Oyak Bank, uzun yıllar TSK mensuplarına hizmet vermesi nedeniyle, “asker bankası” olarak değerlendirildi. Banka, 2001’de Sümerbank’ı ve onun bünyesindeki beş bankayı devralarak önemli bir atılım ya...
Oyak Bank, uzun yıllar TSK mensuplarına hizmet vermesi nedeniyle, “asker bankası” olarak değerlendirildi. Banka, 2001’de Sümerbank’ı ve onun bünyesindeki beş bankayı devralarak önemli bir atılım yaptı. Ancak, Oyak Bank Genel Müdürü Hakan Eminsoy, “asker bankası” imajını bu süreçte değiştiremediklerini söylüyor. Oysa, örneğin, kredilerde asker oranının sadece yüzde 25 olduğunu vurguluyor. Eminsoy başka sorunlara da dikkat çekiyor; “Müşteriler bizim şubelerimizin az olduğunu düşünüyor. Benim şubemin yarısı kadar şubesi olan bir banka bile, bizden daha fazla şubeliymiş gibi tanınıyor. Aynı durum ATM’ler için de geçerli” diyor. Bu nedenle imaj atağına kalkacaklarını vurguluyor.
Çok değil, 1996'da, Türk Boston Bank'ın isminin değiştirilmesi ile doğan Oyak Bank, 9 yılda bankacılık sektörünün en büyük 12’inci bankası durumuna geldi. 2001 yılının Ağustos ayına kadar küçük ölçekli banka statüsünde faaliyet gösteren Oyak Bank, bu tarihte TMSF bünyesinde bulunan Sümerbank’ı devralarak büyüme hızını artırdı.
Şu anda 306 şubesiyle orta ölçekli banka statüsünde bulunan Oyak Bank’ın aktif büyüklüğü de 7 milyar YTL’ye dayanmış durumda. Ordu Yardımlaşma Kurumu (OYAK) bünyesinde olması ve bugüne kadar ağırlıklı olarak TSK mensuplarına hizmet vermesi nedeniyle, “Asker bankası” olarak değerlendirilen Oyak Bank artık bu durumdan şikayetçi.
“Bizim şu anda bin 15 tane ATM’miz var.
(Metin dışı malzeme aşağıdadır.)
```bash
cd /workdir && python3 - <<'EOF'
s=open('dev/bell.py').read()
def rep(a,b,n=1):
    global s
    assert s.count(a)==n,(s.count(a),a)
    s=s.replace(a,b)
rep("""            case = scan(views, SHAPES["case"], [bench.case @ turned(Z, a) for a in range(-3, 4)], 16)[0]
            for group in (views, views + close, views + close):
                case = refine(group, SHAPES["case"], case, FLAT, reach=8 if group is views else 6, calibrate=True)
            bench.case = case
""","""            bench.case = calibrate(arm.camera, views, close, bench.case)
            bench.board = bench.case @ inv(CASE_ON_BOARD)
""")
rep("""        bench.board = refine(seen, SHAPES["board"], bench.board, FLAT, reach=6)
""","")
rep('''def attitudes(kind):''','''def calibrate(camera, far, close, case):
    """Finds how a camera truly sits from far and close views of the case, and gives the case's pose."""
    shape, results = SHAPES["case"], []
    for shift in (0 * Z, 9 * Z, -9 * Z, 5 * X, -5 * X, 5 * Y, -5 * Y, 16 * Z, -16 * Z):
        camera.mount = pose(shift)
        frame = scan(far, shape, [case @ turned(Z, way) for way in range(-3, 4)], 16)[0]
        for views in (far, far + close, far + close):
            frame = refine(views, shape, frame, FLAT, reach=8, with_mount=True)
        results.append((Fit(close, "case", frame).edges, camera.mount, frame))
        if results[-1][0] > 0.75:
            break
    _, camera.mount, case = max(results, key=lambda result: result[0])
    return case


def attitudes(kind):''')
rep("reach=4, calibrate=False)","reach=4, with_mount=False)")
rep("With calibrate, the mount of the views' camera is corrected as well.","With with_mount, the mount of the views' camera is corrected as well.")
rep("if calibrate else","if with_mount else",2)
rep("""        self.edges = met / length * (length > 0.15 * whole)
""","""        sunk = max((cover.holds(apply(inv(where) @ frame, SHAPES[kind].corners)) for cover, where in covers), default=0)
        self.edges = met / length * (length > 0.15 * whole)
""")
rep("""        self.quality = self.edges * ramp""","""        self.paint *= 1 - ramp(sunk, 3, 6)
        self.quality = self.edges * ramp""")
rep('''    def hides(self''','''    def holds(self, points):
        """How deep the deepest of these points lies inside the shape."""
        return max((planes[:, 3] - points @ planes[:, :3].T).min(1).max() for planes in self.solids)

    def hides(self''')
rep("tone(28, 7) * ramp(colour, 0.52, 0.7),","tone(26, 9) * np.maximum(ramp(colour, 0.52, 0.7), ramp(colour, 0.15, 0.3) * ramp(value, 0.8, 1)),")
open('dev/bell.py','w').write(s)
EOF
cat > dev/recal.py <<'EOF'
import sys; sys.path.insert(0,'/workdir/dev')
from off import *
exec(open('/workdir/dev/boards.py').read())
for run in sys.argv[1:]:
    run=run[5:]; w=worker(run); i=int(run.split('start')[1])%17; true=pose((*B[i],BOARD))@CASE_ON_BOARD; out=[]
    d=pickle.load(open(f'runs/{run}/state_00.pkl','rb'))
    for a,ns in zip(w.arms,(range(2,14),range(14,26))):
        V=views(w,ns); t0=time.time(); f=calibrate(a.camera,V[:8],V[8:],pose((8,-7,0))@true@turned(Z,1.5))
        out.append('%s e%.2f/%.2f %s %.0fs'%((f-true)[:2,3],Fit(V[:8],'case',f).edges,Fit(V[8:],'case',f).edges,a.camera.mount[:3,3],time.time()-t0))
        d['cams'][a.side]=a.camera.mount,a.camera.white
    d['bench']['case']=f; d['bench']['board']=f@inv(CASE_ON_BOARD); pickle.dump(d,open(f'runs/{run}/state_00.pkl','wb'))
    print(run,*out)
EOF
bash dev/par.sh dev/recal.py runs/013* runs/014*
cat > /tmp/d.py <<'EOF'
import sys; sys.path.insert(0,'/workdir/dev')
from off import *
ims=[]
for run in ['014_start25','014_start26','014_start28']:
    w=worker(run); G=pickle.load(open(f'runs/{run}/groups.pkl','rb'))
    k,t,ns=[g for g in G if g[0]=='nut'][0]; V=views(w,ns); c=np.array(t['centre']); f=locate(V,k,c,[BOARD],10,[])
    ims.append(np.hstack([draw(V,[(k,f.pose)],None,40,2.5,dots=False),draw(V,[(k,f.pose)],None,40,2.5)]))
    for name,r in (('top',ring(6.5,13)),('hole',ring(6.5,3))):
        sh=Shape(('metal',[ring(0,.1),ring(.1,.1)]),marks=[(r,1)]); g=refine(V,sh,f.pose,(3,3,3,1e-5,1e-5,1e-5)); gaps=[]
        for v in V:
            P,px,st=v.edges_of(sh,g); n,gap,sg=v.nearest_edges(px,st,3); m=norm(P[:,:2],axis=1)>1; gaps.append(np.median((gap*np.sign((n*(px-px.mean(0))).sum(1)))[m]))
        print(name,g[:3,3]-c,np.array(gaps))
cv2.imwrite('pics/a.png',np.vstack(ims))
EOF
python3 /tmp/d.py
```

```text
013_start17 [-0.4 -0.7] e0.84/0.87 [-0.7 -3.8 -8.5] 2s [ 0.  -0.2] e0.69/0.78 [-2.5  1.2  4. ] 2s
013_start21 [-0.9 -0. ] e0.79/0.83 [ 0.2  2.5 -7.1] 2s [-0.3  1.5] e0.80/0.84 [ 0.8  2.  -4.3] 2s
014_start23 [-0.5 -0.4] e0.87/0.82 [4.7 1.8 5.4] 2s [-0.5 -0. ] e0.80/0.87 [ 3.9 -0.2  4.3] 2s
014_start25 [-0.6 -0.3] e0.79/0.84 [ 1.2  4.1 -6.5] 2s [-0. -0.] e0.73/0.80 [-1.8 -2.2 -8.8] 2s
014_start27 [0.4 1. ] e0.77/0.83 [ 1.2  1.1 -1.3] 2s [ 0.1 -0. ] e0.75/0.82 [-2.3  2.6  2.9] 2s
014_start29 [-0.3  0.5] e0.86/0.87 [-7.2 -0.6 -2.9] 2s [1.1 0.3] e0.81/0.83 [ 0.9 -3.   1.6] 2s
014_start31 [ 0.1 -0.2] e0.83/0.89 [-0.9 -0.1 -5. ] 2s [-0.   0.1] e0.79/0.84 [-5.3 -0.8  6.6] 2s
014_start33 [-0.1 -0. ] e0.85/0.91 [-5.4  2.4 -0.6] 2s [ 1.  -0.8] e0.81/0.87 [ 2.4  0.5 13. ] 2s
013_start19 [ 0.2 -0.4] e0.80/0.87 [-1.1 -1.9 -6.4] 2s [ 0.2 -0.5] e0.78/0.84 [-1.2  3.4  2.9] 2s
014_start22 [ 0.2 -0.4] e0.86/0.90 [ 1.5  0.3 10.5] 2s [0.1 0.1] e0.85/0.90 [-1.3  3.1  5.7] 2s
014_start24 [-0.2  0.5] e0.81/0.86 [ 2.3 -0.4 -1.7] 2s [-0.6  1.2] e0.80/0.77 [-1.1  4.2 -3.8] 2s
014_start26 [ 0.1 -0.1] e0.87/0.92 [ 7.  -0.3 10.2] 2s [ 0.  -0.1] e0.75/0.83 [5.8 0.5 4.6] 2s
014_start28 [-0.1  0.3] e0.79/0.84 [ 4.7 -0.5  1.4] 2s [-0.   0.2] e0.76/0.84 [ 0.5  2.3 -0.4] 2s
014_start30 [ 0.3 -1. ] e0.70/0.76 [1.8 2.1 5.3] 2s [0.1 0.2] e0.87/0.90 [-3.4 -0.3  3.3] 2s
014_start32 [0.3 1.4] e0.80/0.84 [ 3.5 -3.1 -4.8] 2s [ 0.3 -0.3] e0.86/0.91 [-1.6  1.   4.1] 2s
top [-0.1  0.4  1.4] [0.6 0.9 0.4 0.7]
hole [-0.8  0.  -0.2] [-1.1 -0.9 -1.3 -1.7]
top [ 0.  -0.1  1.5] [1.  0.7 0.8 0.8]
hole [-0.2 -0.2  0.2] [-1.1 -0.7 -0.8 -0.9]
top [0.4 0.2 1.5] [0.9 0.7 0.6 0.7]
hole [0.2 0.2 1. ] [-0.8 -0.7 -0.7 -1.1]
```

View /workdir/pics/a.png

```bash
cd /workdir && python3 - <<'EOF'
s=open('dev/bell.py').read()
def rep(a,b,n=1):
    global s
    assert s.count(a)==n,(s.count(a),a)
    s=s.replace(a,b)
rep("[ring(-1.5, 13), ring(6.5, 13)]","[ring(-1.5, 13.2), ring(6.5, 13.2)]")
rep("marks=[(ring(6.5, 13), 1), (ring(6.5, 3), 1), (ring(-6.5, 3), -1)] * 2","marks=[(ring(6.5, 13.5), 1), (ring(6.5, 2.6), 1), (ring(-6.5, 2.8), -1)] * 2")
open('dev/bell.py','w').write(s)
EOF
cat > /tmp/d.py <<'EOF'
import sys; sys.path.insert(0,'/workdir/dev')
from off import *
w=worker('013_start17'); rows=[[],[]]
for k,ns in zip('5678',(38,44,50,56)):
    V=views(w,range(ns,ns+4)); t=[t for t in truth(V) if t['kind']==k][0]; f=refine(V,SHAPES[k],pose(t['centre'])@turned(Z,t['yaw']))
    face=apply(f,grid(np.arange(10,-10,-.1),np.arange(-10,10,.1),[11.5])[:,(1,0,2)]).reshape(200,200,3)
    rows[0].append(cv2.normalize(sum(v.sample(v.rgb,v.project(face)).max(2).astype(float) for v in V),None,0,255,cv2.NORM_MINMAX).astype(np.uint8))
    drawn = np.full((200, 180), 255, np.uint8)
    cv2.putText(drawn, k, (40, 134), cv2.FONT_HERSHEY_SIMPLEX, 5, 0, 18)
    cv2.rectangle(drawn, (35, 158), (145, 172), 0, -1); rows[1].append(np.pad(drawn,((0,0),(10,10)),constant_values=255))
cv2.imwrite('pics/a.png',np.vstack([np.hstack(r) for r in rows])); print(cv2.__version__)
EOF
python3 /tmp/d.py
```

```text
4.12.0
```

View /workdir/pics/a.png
Hal böyleyken 300 ATM’si olan bankanın bizden daha yaygınmış gibi algılanması bir eksiklik” şeklinde konuşan Oyak Bank Genel Müdürü Hakan Eminsoy, yeni başlatacakları bir kampanya ile bu yanlış imajı köklü olarak değiştireceklerini açıkladı.
Oyak Bank, ayrıca, bugüne kadar pek ağırlık vermediği kredi kartı pazarına Denizbank’ın Garanti Bankası ile uyguladığı “bonus” modeli ile giriş yapmaya hazırlanıyor. İş Bankası, Akbank ve HSBC ile görüşmelerin devam ettiğini söyleyen Eminsoy, yıl sonuna kadar kart pazarında rekabete gireceklerini belirtiyor.
Diğer taraftan, Sümerbank’ı devraldıktan sonra beş yıl süre ile hisse satışı yapamayan Oyak Bank’ta bu süre 2006 yılının ağustos ayında bitecek. Sektördeki hareketliliği ve yabancı ortak furyasını sorduğumuz Eminsoy’un verdiği yanıt ise kısa ve net: “2006 Ağustos’tan sonra tekliflere açığız”
Oyak Bank Genel Müdürü Hakan Eminsoy, sorularımızı yanıtladı:
2005’in ilk yarısında, bankacılık sektöründe yüzde 23 oranında bir büyüme var. Siz bu oranı nasıl buluyorsunuz?
Aslında bu büyüme oranı benim beklentimin üzerinde gerçekleşti. Buradaki en dikkat çekici nokta şudur. Dikkat ederseniz sektördeki bazı büyük bankalar, yüzdesel olarak diğerlerinden daha fazla büyüdü. Normal koşullarda, sektörün bu oranda büyümesi karşısında büyük bankaların yüzdesel olarak daha düşük büyümesini bekleriz. Çünkü rakamlar yüksek olduğu için bunu yüzdesel olarak büyütmek zor bir iştir. Ancak bu sene, Akbank’ın başta olduğu birkaç büyük banka, çeşitli girişken politikalar uygulayarak bilançolarını çok hızlı büyüttüler. Özellikle mevduat kalemi çok büyüdü. Bu aslında mevduat yarışının bir sonucu. Mevduatları 6 ay gibi bir sürede 5 milyar YTL arttı.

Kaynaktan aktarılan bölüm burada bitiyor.